"Venus Variations is themed on the various representations of the goddess Aphrodite/Venus. The series investigates the character that became an iconic genre saturating cultures all around the world, to convey the ambivalent truth of a subject that is part mythology and part carnality."
Artist: Céline Bodin
Project: Venus Variations
"Venus is not exactly naked. She represents a cult of the nude. Praxiteles’ Aphrodite of Knidos (4th century BC) was the first life-size female nude in Greek history, now lost to history. The statue was a completely new celebration of the human body and a standard of ideal beauty was set to last until our present day. The Cnidian redefined figurative art, before Christian art made the body a sinful entity.
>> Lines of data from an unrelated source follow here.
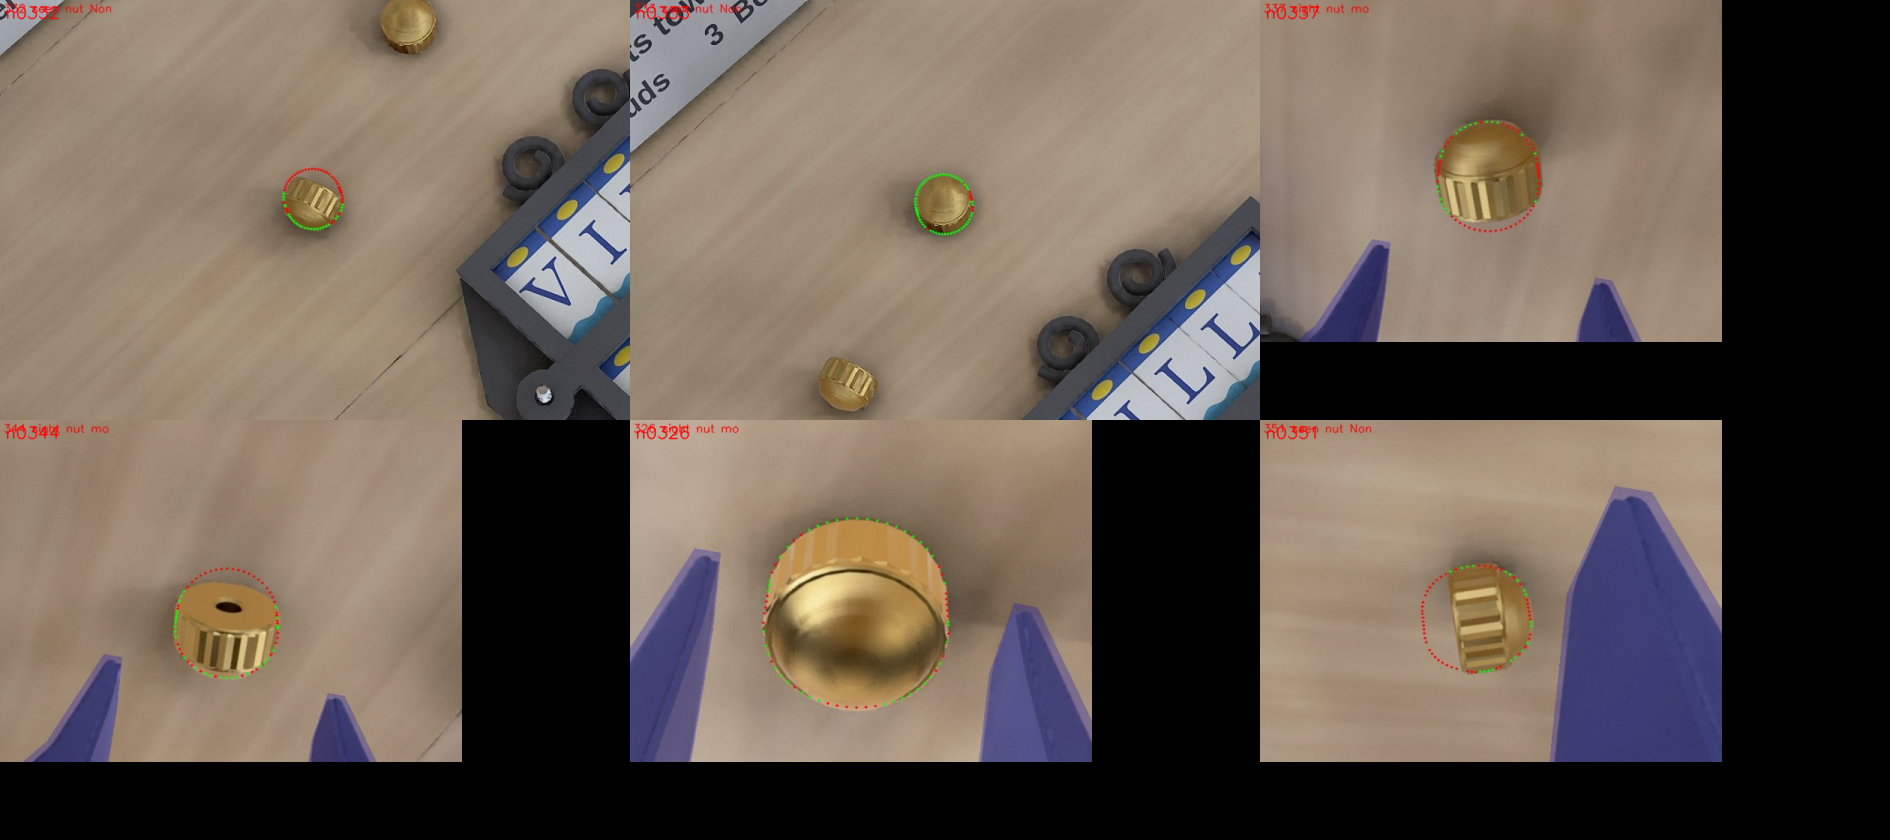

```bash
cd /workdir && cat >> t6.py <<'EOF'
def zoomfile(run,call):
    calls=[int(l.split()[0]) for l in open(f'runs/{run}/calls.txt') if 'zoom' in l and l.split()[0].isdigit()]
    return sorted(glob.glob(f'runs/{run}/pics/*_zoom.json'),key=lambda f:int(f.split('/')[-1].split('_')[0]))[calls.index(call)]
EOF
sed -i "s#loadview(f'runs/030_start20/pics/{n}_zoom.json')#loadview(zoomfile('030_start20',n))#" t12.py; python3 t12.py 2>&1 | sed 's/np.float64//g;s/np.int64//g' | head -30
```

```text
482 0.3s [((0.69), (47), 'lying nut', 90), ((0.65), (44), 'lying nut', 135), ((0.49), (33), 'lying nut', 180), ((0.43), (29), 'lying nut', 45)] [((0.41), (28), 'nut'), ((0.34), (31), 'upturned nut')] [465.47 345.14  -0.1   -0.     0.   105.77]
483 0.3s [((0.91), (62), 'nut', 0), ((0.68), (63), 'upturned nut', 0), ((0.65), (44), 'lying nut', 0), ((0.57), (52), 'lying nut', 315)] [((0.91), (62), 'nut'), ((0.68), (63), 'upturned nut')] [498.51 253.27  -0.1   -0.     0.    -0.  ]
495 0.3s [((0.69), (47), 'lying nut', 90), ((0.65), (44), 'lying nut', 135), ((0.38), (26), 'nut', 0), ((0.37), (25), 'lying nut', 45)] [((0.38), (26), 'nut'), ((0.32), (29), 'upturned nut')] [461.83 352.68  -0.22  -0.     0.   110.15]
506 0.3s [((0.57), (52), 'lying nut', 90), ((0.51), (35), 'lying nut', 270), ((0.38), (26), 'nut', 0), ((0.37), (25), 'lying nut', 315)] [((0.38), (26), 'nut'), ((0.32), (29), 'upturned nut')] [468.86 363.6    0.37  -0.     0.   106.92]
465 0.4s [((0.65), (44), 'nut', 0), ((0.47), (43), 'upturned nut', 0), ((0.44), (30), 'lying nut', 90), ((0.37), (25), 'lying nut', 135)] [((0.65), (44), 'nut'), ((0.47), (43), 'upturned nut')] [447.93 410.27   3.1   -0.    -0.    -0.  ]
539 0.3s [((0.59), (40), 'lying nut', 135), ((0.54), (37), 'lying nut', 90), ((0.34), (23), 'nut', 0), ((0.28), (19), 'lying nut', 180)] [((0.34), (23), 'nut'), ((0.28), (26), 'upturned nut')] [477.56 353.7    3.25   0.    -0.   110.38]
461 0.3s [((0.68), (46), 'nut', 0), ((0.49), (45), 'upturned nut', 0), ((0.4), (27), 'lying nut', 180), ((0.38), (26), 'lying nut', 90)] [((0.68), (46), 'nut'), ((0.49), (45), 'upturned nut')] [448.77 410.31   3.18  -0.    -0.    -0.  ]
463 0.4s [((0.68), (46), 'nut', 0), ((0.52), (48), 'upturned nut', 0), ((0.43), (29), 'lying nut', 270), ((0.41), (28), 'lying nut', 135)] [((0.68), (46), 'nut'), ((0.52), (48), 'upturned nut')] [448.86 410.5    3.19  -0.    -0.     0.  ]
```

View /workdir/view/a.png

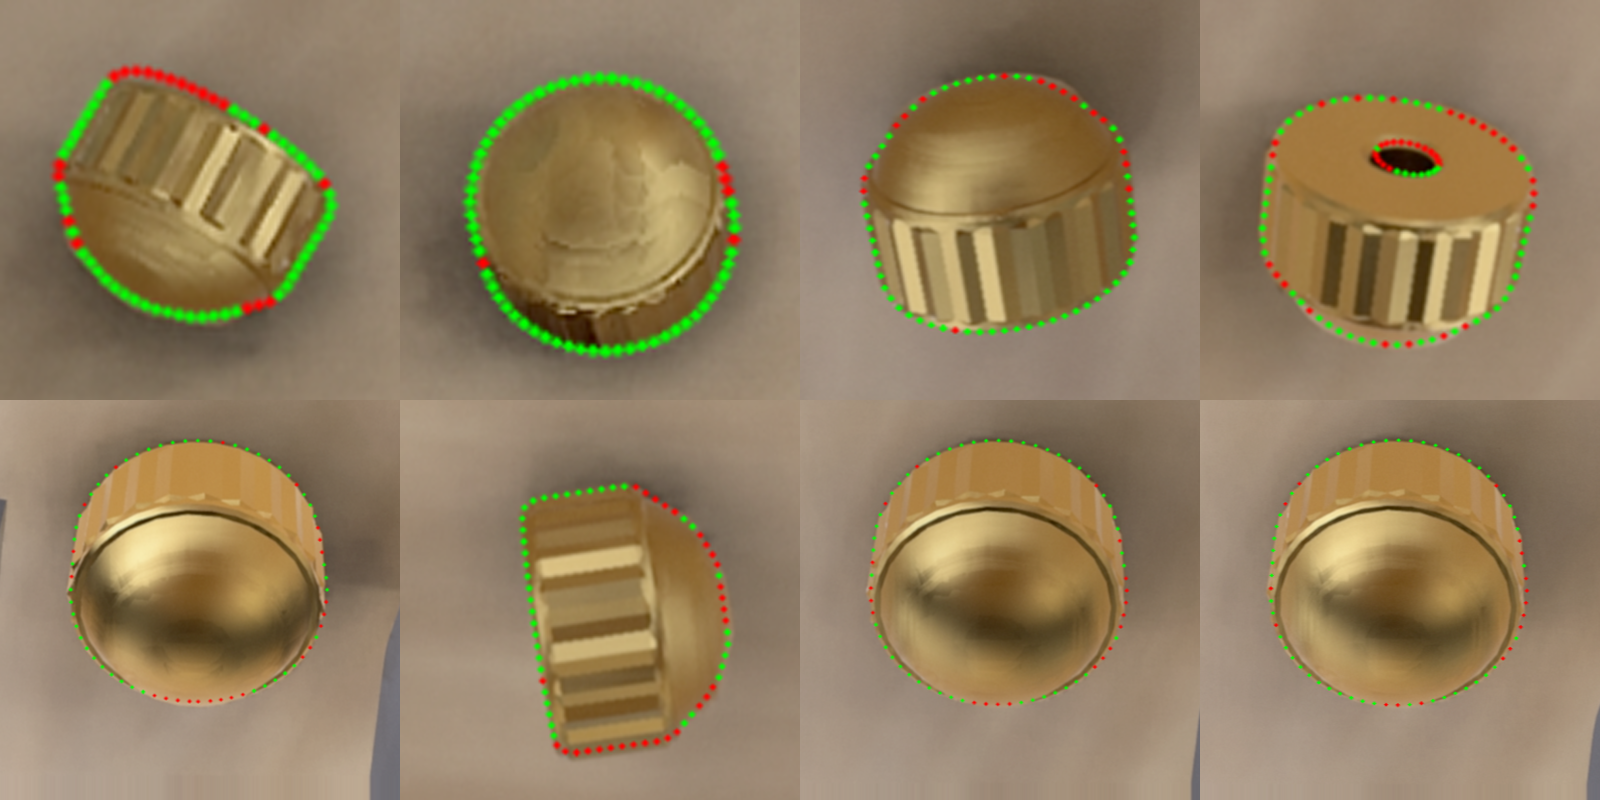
Was she a faithful portrayal of Paxiteles’ rumoured lover, the courtesan Phryne, or a transcendental allegory of an ideal, a realisation of Plato’s principle; the truthfulness of the idea?
Aphrodite was a deity of fertility, sexual power and warfare, once feared by all in a world where physical passion was calmly incorporated to the religious world. She faced a loss of religious fervor and was successfully turned into an object of entertainment, decorum and visual pleasure and desire, emphasising the ambiguity of the genre of the nude. "
"When looking at Venus, are we considering the work of art or the subject of the work itself? Like most Greek and Roman gods and goddesses, her body is very much part of her power. And like many icons, it is difficult to know whether we worship the subject, or its image. The photographs in the series focus our attention on the subtleties of the classical pose and its rhythm, which are constantly echoed in contemporary iconography.
The black and white negative aesthetic of the images reflects upon the way we see Hellenistic and classical sculpture: the white marble without its original pigments, gives a hypnotizing and misleading impression of purity. The bodies become design rather than organism and the tracing of the light accentuates their ambiguous modest gesture, the covering only revealing more of their intimacy. The notion of vanity is also explored as it encompasses the way female identity has been inferred for centuries, especially through the subject of awareness of being observed while naked and the object of the mirror.
The Venus raises the question of appropriate nudity. So I ask myself: is the female experience a legitimate reason to revisit renditions of the female body? Could this be a reassertion of its value, by means of emancipation?
Venus Variations plays on a relic aspect and questions notions of cult and chimera, reflecting the many variations and reimaginations in stories and representations of Venus, and the way they were received. A little like a canvas with many ideas, sometimes following the same lead, sometimes going in different directions, depending on different accounts and visions. Venus Variations is a dreamed rewriting, a celebration."